Decision Date28 January 1957
Citation4 Misc.2d 1043,158 N.Y.S.2d 848
PartiesPatricia AHEARN, Petitioner, v. David E. AHEARN, Respondent.
CourtNew York City Court

Hyman Bravin, New York City, for petitioner.

Taks & Bishop, Jamaica, Sydney H. Bishop, Jamaica, of counsel, for respondent.

HOROWITZ, Justice.

This is an application by petitioner's attorney for an allowance of counsel fees pursuant to Section 131 of the Domestic Relations Court Act. From the facts herein it appears that petitioner-wife instituted a proceeding against the respondent-husband for support for herself and their child. After a full trial of the issues, the Court on September 25, 1956 entered an order of support on a means basis for petitioner and the child. At the conclusion of that proceeding petitioner's attorney made an application to the Court for an allowance of counsel fees and the same was granted and an order accordingly entered.

On December 7, 1956 respondent applied to the Court for a rehearing or modification of the support order originally made. The Court denied the motion for a rehearing of the entire proceeding but granted a hearing on the question of modification. This hearing was duly held and several hours of testimony taken in behalf of both parties. The amount of the original order was reduced by the Court with specific allocation being made for payment of the amount of support so ordered separately to the petitioner and to the child.

The present application by petitioner's attorney for an allowance of counsel fees pursuant to Section 131 of the Domestic Relations Court Act is predicated on legal services rendered to petitioner in opposing respondent's application for modification of the original support order.

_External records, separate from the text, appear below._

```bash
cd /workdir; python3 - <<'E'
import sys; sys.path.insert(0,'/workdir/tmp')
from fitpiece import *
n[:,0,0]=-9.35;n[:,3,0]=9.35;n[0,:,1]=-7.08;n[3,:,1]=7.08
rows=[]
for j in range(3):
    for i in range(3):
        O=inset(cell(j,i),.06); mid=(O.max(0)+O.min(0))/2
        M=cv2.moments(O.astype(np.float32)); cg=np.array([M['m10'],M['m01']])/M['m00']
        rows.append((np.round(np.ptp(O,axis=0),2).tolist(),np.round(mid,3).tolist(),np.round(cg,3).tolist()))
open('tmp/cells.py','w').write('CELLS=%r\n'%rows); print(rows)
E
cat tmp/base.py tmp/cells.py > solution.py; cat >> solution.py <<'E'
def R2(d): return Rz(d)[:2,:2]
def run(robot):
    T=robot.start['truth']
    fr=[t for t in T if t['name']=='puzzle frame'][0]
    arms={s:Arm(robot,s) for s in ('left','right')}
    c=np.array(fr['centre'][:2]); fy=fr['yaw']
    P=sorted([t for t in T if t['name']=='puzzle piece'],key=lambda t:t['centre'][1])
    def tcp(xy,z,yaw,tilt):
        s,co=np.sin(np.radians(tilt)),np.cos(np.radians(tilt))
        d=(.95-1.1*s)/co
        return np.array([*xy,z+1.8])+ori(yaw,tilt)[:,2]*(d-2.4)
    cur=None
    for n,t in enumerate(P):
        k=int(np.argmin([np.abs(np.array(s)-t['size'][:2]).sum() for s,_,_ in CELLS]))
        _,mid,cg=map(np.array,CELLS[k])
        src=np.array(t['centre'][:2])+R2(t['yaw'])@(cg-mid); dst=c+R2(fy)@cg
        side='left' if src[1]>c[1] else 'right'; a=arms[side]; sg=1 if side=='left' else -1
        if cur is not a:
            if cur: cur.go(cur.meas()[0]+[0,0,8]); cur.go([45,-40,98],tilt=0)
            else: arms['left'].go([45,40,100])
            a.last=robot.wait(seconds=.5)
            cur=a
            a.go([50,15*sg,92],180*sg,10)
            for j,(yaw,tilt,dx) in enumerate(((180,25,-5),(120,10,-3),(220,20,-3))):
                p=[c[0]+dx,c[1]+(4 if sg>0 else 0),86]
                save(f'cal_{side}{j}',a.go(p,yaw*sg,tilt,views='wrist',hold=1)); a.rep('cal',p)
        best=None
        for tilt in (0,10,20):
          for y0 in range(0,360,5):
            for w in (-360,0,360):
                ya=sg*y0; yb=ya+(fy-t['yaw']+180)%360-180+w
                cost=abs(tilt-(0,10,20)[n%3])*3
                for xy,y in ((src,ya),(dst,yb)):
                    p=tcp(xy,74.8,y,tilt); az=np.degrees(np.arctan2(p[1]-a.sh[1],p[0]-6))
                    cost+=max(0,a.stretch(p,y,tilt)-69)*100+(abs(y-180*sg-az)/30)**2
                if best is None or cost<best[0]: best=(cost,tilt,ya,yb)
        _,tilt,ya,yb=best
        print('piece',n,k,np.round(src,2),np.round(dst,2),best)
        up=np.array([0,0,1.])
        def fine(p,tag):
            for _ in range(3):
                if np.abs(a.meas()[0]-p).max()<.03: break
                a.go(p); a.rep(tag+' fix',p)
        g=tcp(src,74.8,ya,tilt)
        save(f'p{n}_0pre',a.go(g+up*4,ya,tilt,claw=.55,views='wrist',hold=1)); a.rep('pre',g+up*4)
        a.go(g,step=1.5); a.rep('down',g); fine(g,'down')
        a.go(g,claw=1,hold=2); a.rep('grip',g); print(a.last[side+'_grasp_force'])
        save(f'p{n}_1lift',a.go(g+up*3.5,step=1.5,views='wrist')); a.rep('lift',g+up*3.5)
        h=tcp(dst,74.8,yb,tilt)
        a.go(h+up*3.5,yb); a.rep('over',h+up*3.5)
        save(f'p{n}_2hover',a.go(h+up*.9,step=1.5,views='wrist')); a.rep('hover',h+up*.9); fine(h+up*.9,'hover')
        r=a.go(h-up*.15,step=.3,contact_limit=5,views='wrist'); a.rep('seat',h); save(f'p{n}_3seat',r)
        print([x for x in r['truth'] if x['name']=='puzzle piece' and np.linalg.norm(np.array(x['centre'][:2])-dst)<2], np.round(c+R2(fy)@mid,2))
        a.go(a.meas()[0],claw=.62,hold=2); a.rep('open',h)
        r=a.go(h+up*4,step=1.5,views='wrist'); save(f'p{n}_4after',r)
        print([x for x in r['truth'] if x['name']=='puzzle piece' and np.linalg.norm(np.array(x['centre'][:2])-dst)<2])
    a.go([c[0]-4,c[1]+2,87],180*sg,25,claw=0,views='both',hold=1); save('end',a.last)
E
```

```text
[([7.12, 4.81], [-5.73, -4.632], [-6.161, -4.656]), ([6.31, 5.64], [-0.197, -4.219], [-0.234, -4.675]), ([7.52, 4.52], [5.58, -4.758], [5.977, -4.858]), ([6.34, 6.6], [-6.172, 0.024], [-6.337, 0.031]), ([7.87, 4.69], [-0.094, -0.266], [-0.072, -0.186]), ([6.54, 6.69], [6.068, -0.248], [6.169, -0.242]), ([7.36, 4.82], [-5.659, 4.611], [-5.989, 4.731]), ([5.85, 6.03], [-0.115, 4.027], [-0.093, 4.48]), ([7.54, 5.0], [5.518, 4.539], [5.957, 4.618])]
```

A support order in the Domestic Relations Court, Family Division, is never permanent but is always subject to modification on proof of changed circumstances, requiring an adjustment of an existing support order.

Under subdivision (16) of Section 92 of the Domestic Relations Court Act, the Family Division of the Court has the power to modify, change or vacate any order that it makes as justice may require and as the premises warrant. It may change its original support order to meet new conditions. Vendetti v. Vendetti, Dom.Rel., 31 N.Y.S.2d 487, 495; Fenelle v. Fenelle, 183 Misc. 123, 46 N.Y.S.2d 776, 778. That was the disposition of the Court in the instant case.

Until the enactment of Chapter 603 of the Laws of 1956 effective September 1, 1956 amending Section 131 of the Domestic Relations Court Act services performed by attorneys in a Family Court proceeding for the support of a wife and children could only be recovered in a common law action on the theory of 'necessaries'. Rothstein v. Erickson, 153 Misc. 647, 276 N.Y.S. 539, 540; Robinson v. Roberts, 156 Misc. 37, 281 N.Y.S. 23; Goldberg v. Keller, 236 App.Div. 541, 260 N.Y.S. 65; Sheer v. Foley, 145 Misc. 819, 260 N.Y.S. 252.

The law in this State appears to be well settled that an independent action for legal services rendered in behalf of a wife for her support and the support of a child or children of the marriage is maintainable on the theory of 'necessaries'; and that such an action will also lie to resist a husband's efforts to modify and reduce an order of support previously made in the Family Court.

The Domestic Relations Court of the City of New York is a 'tribunal of limited jurisdiction', and it cannot assume powers not specifically granted to it under the Domestic Relations Court Act. Singer v. Singer, 177 Misc. 76, 29 N.Y.S.2d 1007.

Section 131 of the Domestic Relations Court Act as amended confers a remedy to counsel not heretofore existing. Prior to its enactment the only reference to counsel in the Domestic Relations Court Act were the provisions authorizing the parties to be...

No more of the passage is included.